As you can see, the specified column has been retrieved successfully:
Method 4: Print Pandas DataFrame Column Using “df.iloc[ ]” Method
The “iloc[ ]” method access or call the group of columns or rows by utilizing their index value. In the following example, this particular method is used to print the specified DataFrame column:
df = pandas.DataFrame({'Name': ['Joseph', 'Henry', 'Jon'],'Age': [15, 17, 27],'Height': [5.4, 4.8, 6.1]})
print(df, '\n')
print(df.iloc[:, 2])
In this code:
- Used the “df.iloc[]” method that takes the index of the specified column as an argument and retrieves the value.
- Next, the index “2” of the “Height” column has been passed to the “df.iloc[ ]” method.
Output
The values of the column have been printed.
Bonus: How to Print DataFrame Column Names in Python?
To print Pandas DataFrame column names, the “for” loop is used in Python. For example, look at the following code to get column names:
df = pandas.DataFrame({'Name': ['Joseph', 'Henry', 'Jon'],'Age': [15, 17, 27],'Height': [5.4, 4.8, 6.1]})
print(df, '\n')
for col in df.columns:
print(col)
According to the above-provided code:
- First, used the “for loop” to iterate over the columns of Pandas DataFrame and displayed the column names using the “print()” function.

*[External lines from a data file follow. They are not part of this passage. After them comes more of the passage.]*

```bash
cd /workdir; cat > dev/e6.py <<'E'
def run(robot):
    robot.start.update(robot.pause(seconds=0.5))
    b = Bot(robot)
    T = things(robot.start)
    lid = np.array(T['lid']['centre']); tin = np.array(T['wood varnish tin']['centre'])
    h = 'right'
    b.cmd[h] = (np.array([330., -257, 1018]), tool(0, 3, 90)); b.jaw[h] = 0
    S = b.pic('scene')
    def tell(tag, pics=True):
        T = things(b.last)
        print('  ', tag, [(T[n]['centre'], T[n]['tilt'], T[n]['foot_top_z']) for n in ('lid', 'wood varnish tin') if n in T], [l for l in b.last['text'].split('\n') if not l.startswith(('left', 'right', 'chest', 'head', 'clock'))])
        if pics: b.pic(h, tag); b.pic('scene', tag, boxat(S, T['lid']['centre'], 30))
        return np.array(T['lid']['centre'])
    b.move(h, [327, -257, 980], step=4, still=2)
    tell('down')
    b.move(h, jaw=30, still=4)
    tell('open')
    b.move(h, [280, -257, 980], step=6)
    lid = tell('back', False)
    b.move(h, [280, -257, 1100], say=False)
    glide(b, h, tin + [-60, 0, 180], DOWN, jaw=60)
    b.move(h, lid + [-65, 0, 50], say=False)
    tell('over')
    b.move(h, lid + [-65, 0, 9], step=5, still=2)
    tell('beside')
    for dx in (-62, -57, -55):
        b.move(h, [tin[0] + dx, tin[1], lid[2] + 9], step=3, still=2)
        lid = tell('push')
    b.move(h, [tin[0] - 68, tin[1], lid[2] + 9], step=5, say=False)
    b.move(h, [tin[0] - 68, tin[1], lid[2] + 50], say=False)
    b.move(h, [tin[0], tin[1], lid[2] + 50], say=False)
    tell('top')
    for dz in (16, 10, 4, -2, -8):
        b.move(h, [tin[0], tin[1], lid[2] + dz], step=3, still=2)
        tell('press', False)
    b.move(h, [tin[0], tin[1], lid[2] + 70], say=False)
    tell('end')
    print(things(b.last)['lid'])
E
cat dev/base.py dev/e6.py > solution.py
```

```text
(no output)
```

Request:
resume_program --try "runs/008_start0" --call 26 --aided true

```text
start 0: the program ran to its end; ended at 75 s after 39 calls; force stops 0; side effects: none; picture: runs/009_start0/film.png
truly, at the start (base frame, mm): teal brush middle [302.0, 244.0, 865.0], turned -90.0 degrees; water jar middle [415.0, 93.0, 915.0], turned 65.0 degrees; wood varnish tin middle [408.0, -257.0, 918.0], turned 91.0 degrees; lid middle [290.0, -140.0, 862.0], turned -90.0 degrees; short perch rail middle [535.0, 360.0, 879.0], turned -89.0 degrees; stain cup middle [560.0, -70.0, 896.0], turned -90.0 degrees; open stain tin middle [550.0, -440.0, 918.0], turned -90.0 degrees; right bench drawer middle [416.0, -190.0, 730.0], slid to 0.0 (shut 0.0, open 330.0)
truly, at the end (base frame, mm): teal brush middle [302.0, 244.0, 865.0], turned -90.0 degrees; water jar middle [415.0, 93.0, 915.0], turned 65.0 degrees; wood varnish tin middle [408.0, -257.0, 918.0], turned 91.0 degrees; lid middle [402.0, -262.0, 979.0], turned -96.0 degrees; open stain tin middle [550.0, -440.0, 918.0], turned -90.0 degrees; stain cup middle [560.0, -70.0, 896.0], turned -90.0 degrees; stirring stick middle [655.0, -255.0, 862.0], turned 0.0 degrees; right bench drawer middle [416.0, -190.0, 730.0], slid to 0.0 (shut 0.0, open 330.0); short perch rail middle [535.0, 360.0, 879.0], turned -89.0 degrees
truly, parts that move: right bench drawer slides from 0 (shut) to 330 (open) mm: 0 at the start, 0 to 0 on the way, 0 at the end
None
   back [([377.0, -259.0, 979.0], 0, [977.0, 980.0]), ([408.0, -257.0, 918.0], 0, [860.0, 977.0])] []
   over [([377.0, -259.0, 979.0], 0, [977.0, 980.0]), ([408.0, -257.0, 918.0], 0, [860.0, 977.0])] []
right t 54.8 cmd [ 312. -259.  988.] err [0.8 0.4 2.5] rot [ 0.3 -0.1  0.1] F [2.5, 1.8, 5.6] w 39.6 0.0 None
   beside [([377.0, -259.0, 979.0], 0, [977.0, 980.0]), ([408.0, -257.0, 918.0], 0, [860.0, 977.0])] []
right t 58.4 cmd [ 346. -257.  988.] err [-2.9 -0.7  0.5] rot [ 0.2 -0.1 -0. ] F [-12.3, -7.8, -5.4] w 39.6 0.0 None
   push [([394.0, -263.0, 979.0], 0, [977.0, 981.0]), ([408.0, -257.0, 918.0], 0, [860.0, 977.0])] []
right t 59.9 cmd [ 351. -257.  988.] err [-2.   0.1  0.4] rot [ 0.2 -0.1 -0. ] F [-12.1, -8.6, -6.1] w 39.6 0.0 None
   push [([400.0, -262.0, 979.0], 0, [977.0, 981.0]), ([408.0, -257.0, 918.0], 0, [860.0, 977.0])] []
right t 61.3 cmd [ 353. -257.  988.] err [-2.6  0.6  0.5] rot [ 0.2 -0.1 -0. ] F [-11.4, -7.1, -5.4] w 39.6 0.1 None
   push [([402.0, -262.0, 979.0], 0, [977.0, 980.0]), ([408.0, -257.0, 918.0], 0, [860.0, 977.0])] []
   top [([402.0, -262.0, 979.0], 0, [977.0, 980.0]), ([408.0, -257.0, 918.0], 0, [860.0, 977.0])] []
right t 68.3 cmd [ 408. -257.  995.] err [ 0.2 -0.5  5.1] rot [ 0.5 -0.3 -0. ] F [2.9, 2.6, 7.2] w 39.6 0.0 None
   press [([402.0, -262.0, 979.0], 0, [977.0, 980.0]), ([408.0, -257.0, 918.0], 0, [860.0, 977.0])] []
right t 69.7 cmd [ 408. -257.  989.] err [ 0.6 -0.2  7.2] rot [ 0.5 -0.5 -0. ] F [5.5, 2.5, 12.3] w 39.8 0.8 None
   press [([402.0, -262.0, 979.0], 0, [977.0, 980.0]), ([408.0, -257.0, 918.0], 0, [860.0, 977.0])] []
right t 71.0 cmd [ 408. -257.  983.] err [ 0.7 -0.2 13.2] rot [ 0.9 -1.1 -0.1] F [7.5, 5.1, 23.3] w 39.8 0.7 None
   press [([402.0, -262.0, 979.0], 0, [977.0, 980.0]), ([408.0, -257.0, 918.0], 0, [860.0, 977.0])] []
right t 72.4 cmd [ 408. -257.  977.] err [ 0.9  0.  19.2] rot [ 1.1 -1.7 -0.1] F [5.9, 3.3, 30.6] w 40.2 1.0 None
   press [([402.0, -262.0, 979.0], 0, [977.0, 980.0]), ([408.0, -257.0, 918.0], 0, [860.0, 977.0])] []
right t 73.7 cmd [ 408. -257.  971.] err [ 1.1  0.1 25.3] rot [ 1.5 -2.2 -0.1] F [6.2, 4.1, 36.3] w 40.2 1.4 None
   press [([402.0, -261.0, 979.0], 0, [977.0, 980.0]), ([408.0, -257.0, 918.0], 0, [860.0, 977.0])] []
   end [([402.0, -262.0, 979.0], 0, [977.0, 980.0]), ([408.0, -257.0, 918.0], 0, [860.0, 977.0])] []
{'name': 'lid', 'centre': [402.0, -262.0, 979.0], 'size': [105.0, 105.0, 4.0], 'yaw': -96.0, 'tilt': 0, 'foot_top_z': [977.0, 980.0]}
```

- Then, utilized the “df.columns” attribute to get a column of DataFrame.
Output
The column name of the Pandas DataFrame has been returned successfully.
Conclusion
The “to_string()”, “Square Brackets”, “df.loc[ ]”, and “df.iloc[ ]” methods are used to print Pandas DataFrame columns in Python. These methods are used to get the single or multiple DataFrame columns values. We can also use the “for” loop to iterate over the DataFrame columns to get the names of the columns. In this write-up, we have described how to print columns of Pandas DataFrame aids examples.